This work addresses the prevalent issue of factual hallucinations in large language models (LLMs), noting that existing detection approaches rely solely on either neural uncertainty or symbolic self-judgment while neglecting their interplay. To bridge this gap, the authors propose the Logic-aware Alignment via Bridge (LaaB) framework, which establishes a logical consistency link between model responses and self-judgments by mapping symbolic labels back into the feature space, thereby unifying neural and symbolic perspectives. The core innovation lies in a novel “meta-judgment” mechanism that leverages semantic constraints between responses and meta-judgments to align and mutually reinforce neural representations and symbolic reasoning. Integrating uncertainty quantification, self-judgment prompt engineering, and multi-view mutual learning, LaaB consistently outperforms eight baselines across four datasets and four LLMs, demonstrating strong effectiveness and generalization capability.

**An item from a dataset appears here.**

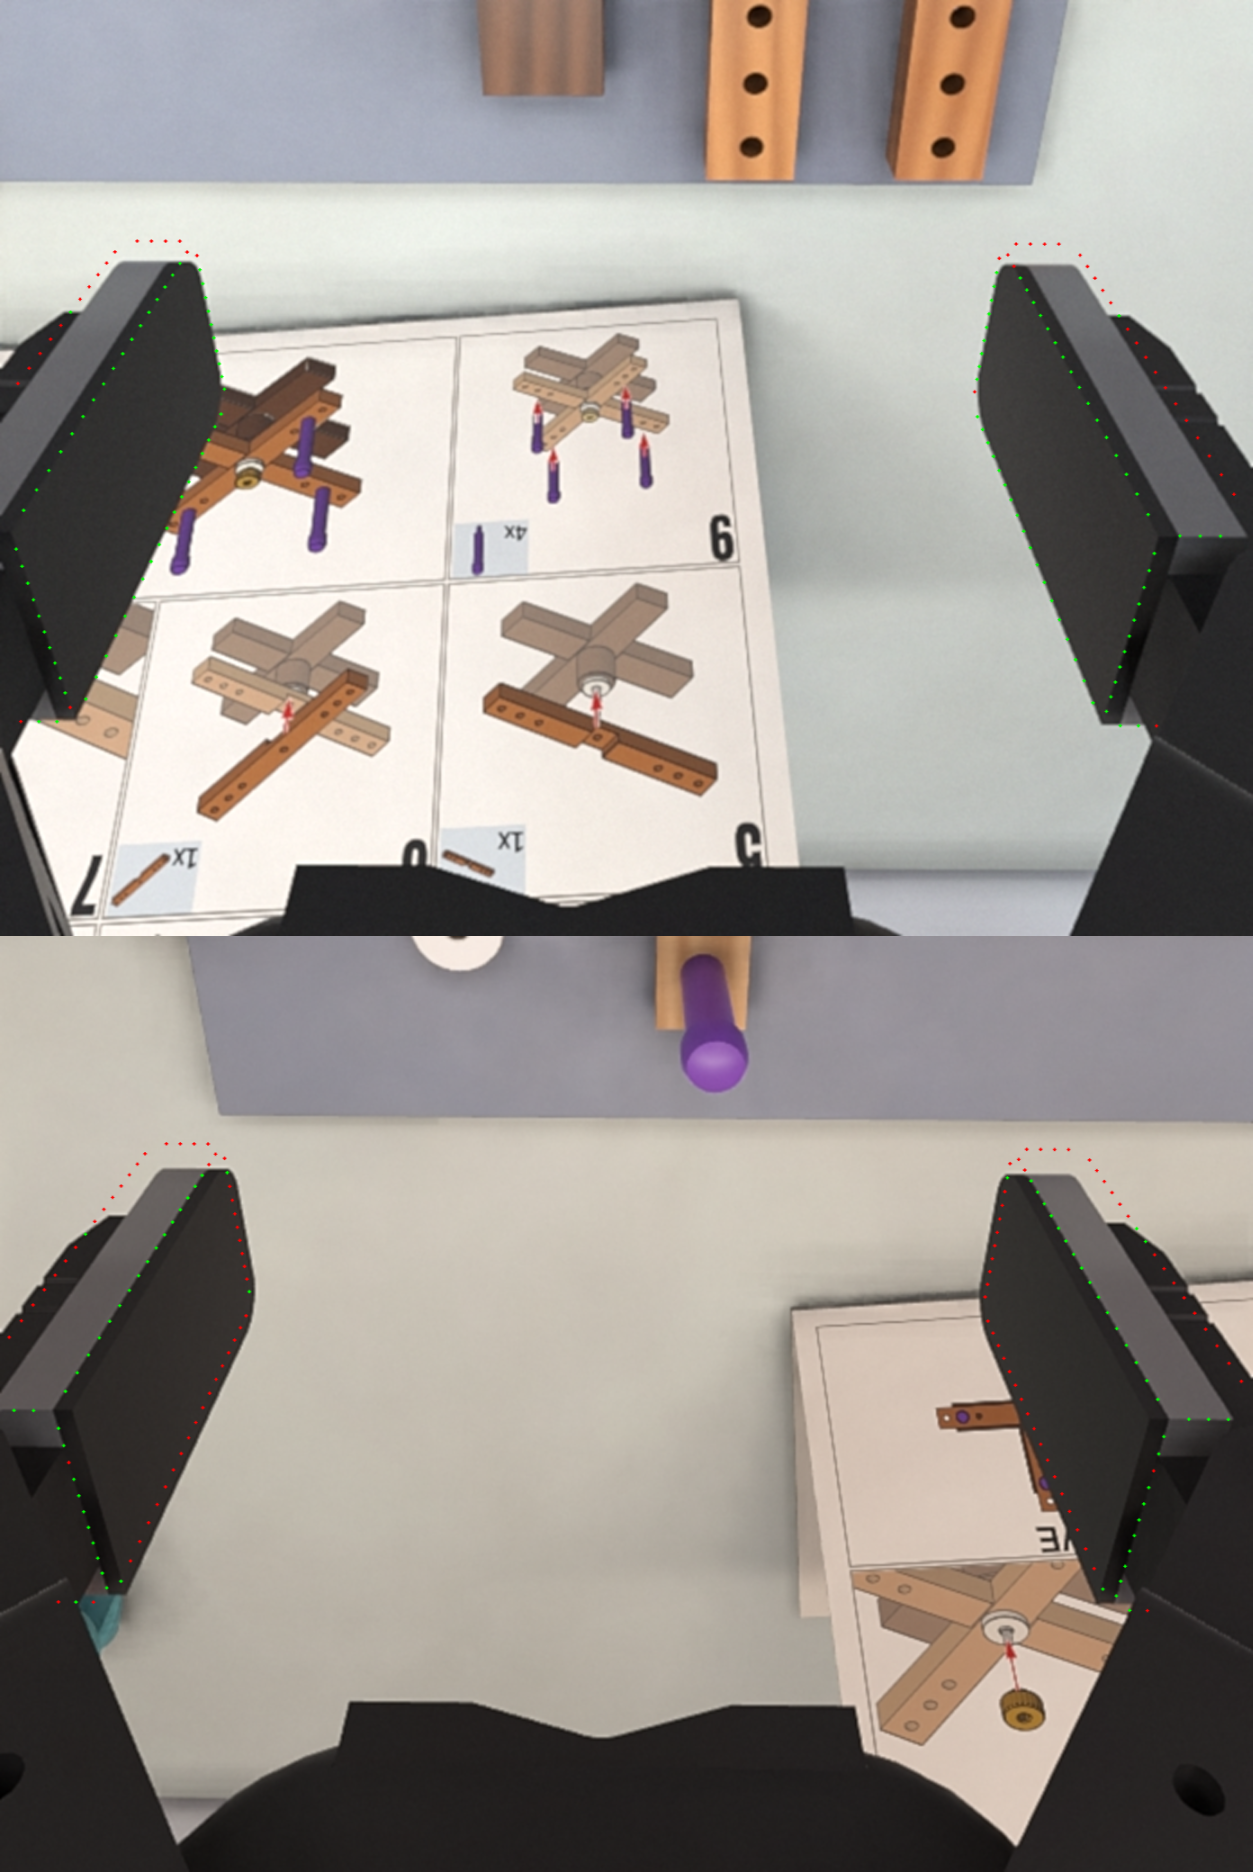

Large Language Models (LLMs) are prone to factual hallucinations, risking their reliability in real-world applications. Existing hallucination detectors mainly extract micro-level intrinsic patterns for uncertainty quantification or elicit macro-level self-judgments through verbalized prompts. However, these methods address only a single facet of the hallucination, focusing either on implicit neural uncertainty or explicit symbolic reasoning, thereby treating these inherently coupled behaviors in isolation and failing to exploit their interdependence for a holistic view. In this paper, we propose LaaB (Logical Consistency-as-a-Bridge), a framework that bridges neural features and symbolic judgments for hallucination detection. LaaB introduces a "meta-judgment" process to map symbolic labels back into the feature space. By leveraging the inherent logical bridge where response and meta-judgment labels are either the same or opposite based on the self-judgment's semantics, LaaB aligns and integrates dual-view signals via mutual learning and enhances the hallucination detection. Extensive experiments on 4 public datasets, across 4 LLMs, against 8 baselines demonstrate the superiority of LaaB.